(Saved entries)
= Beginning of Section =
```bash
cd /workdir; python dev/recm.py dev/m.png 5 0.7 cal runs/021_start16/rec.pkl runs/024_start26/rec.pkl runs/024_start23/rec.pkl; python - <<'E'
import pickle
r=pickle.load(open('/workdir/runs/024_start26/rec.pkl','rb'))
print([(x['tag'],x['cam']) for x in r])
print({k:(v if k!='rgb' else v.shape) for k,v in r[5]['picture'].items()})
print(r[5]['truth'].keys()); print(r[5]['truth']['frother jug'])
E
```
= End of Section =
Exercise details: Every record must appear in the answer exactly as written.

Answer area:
```bash
cd /workdir; python dev/recm.py dev/m.png 5 0.7 cal runs/021_start16/rec.pkl runs/024_start26/rec.pkl runs/024_start23/rec.pkl; python - <<'E'
import pickle
r=pickle.load(open('/workdir/runs/024_start26/rec.pkl','rb'))
print([(x['tag'],x['cam']) for x in r])
print({k:(v if k!='rgb' else v.shape) for k,v in r[5]['picture'].items()})
print(r[5]['truth'].keys()); print(r[5]['truth']['frother jug'])
E
```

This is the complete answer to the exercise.